S’ils se sont régulièrement parlé au téléphone, en particulier depuis le coup d’État au Mali, ils ne se sont pas revus depuis le décès brutal d’Amadou Gon Coulibaly,
le 8 juillet. Entretemps, tout a été chamboulé sur les bords de la
lagune Ébrié. Après avoir annoncé en mars qu’il souhaitait transmettre
le pouvoir à une nouvelle génération, Alassane Ouattara a, finalement, choisi de briguer un troisième mandat à la présidentielle du 31 octobre.
Lors de leur déjeuner à l’Élysée, Emmanuel Macron va
d’abord, selon son entourage, « écouter et sonder l’état d’esprit » de
celui dont il avait salué la « décision historique » de ne pas se
représenter. Sur le fond, côté français, la ligne n’a pas bougé :
Macron, comme il l’a plusieurs fois dit à Ouattara lors de leurs
derniers entretiens, était favorable à un changement générationnel en
Côte d’Ivoire. Un message que Jean-Yves Le Drian, le ministre français
des Affaires étrangères, avait répété au président ivoirien lors d’un
déplacement à Abidjan quelques jours après la mort d’Amadou Gon
Coulibaly.
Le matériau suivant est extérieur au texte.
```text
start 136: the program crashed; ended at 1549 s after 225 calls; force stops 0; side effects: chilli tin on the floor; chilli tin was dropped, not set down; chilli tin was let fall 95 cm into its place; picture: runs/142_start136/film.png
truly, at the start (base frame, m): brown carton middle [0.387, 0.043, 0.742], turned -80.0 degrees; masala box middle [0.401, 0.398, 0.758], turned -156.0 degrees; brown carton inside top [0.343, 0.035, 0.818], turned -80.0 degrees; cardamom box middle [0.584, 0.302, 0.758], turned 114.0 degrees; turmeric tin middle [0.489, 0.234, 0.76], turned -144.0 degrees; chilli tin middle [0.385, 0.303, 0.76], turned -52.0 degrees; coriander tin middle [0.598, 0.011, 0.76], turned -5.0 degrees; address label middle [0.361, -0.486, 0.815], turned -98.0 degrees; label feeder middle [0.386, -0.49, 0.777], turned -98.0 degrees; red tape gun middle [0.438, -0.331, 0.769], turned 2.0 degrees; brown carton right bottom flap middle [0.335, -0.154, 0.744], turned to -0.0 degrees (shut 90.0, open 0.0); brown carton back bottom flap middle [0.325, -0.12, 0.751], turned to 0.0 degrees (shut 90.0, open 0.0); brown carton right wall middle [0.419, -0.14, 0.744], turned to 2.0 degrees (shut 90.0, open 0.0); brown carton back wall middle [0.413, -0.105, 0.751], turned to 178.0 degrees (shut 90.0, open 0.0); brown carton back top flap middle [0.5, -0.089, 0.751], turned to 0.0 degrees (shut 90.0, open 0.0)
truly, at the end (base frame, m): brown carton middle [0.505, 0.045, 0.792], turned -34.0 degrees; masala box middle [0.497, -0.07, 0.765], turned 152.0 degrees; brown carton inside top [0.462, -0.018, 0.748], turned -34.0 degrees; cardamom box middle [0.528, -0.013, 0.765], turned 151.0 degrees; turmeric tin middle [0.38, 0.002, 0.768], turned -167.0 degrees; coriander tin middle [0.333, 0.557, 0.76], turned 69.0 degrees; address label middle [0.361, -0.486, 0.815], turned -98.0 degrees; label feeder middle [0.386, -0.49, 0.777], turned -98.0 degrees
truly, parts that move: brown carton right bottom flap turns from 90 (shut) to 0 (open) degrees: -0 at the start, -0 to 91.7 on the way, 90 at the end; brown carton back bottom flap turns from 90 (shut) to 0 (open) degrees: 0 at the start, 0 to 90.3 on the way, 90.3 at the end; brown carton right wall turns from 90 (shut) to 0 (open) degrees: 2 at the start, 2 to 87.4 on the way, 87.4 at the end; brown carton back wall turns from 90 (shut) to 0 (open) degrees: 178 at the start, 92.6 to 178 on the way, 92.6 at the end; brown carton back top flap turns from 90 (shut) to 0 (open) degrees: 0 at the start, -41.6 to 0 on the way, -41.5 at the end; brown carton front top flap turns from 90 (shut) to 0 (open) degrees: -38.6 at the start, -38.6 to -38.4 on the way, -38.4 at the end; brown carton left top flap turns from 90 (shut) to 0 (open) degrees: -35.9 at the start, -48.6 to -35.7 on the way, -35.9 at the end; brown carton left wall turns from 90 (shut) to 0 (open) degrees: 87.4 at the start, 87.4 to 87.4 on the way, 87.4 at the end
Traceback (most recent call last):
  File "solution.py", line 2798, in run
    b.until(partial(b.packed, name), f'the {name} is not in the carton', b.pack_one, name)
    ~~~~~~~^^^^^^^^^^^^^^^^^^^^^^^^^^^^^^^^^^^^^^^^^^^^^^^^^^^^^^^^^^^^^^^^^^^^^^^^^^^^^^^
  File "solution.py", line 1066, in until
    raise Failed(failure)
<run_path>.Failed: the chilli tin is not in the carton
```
De son côté, Alassane Ouattara tentera de justifier son
choix, notamment en lui expliquant qu’il n’avait pas d’autre option pour
préserver la stabilité de son pays, si chère à Paris.
Inquiétudes à Paris
De quoi convaincre Macron ? À voir. Dans l’entourage du président
français, c’est peu dire qu’on observe d’un œil inquiet la montée des
tensions politiques et ethniques en Côte d’Ivoire depuis l’annonce de la
candidature de Ouattara – lesquelles ont déjà fait plusieurs morts dans différentes localités mi-août.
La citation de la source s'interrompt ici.